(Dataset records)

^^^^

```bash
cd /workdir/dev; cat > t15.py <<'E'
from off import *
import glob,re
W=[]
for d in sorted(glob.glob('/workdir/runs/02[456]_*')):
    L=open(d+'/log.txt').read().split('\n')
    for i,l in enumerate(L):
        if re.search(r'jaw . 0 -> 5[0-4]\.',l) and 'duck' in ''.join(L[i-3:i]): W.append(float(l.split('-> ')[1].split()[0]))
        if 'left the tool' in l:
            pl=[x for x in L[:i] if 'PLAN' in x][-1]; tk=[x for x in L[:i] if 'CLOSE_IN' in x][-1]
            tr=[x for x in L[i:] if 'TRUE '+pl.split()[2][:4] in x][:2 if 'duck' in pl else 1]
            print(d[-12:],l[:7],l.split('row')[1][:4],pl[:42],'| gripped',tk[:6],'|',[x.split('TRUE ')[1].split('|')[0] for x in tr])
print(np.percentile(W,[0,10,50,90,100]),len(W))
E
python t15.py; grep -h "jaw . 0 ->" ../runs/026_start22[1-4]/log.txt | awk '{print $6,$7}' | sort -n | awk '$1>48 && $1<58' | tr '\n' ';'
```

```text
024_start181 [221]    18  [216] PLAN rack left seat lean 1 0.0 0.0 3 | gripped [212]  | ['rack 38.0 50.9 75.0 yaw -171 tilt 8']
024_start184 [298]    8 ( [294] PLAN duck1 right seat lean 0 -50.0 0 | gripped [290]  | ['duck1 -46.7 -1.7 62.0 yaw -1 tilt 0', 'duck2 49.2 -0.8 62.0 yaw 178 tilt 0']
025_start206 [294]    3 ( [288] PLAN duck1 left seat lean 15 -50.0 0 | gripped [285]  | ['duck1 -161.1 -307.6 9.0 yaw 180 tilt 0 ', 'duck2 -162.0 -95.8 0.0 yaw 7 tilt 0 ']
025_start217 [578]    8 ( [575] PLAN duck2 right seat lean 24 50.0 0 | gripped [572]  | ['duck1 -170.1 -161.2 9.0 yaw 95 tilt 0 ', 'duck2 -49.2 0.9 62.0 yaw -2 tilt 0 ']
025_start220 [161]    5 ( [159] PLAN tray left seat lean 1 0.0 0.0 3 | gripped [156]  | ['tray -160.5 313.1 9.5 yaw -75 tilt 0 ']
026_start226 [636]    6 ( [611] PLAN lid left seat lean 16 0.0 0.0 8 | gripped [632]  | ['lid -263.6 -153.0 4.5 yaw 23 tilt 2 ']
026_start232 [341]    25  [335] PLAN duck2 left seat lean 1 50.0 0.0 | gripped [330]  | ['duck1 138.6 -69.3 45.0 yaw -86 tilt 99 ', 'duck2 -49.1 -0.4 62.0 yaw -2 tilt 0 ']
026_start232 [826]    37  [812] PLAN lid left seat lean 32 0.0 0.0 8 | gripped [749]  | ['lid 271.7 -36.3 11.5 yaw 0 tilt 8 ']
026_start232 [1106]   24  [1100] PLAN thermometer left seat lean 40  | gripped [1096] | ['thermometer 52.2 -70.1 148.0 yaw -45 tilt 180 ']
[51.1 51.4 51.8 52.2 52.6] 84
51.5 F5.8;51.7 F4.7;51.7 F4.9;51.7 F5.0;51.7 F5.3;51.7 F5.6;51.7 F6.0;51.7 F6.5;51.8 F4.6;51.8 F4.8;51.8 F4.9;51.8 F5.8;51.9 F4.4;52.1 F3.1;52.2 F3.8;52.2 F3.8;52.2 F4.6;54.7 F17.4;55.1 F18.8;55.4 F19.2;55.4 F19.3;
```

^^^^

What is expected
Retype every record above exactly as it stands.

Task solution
```bash
cd /workdir/dev; cat > t15.py <<'E'
from off import *
import glob,re
W=[]
for d in sorted(glob.glob('/workdir/runs/02[456]_*')):
    L=open(d+'/log.txt').read().split('\n')
    for i,l in enumerate(L):
        if re.search(r'jaw . 0 -> 5[0-4]\.',l) and 'duck' in ''.join(L[i-3:i]): W.append(float(l.split('-> ')[1].split()[0]))
        if 'left the tool' in l:
            pl=[x for x in L[:i] if 'PLAN' in x][-1]; tk=[x for x in L[:i] if 'CLOSE_IN' in x][-1]
            tr=[x for x in L[i:] if 'TRUE '+pl.split()[2][:4] in x][:2 if 'duck' in pl else 1]
            print(d[-12:],l[:7],l.split('row')[1][:4],pl[:42],'| gripped',tk[:6],'|',[x.split('TRUE ')[1].split('|')[0] for x in tr])
print(np.percentile(W,[0,10,50,90,100]),len(W))
E
python t15.py; grep -h "jaw . 0 ->" ../runs/026_start22[1-4]/log.txt | awk '{print $6,$7}' | sort -n | awk '$1>48 && $1<58' | tr '\n' ';'
```

```text
024_start181 [221]    18  [216] PLAN rack left seat lean 1 0.0 0.0 3 | gripped [212]  | ['rack 38.0 50.9 75.0 yaw -171 tilt 8']
024_start184 [298]    8 ( [294] PLAN duck1 right seat lean 0 -50.0 0 | gripped [290]  | ['duck1 -46.7 -1.7 62.0 yaw -1 tilt 0', 'duck2 49.2 -0.8 62.0 yaw 178 tilt 0']
025_start206 [294]    3 ( [288] PLAN duck1 left seat lean 15 -50.0 0 | gripped [285]  | ['duck1 -161.1 -307.6 9.0 yaw 180 tilt 0 ', 'duck2 -162.0 -95.8 0.0 yaw 7 tilt 0 ']
025_start217 [578]    8 ( [575] PLAN duck2 right seat lean 24 50.0 0 | gripped [572]  | ['duck1 -170.1 -161.2 9.0 yaw 95 tilt 0 ', 'duck2 -49.2 0.9 62.0 yaw -2 tilt 0 ']
025_start220 [161]    5 ( [159] PLAN tray left seat lean 1 0.0 0.0 3 | gripped [156]  | ['tray -160.5 313.1 9.5 yaw -75 tilt 0 ']
026_start226 [636]    6 ( [611] PLAN lid left seat lean 16 0.0 0.0 8 | gripped [632]  | ['lid -263.6 -153.0 4.5 yaw 23 tilt 2 ']
026_start232 [341]    25  [335] PLAN duck2 left seat lean 1 50.0 0.0 | gripped [330]  | ['duck1 138.6 -69.3 45.0 yaw -86 tilt 99 ', 'duck2 -49.1 -0.4 62.0 yaw -2 tilt 0 ']
026_start232 [826]    37  [812] PLAN lid left seat lean 32 0.0 0.0 8 | gripped [749]  | ['lid 271.7 -36.3 11.5 yaw 0 tilt 8 ']
026_start232 [1106]   24  [1100] PLAN thermometer left seat lean 40  | gripped [1096] | ['thermometer 52.2 -70.1 148.0 yaw -45 tilt 180 ']
[51.1 51.4 51.8 52.2 52.6] 84
51.5 F5.8;51.7 F4.7;51.7 F4.9;51.7 F5.0;51.7 F5.3;51.7 F5.6;51.7 F6.0;51.7 F6.5;51.8 F4.6;51.8 F4.8;51.8 F4.9;51.8 F5.8;51.9 F4.4;52.1 F3.1;52.2 F3.8;52.2 F3.8;52.2 F4.6;54.7 F17.4;55.1 F18.8;55.4 F19.2;55.4 F19.3;
```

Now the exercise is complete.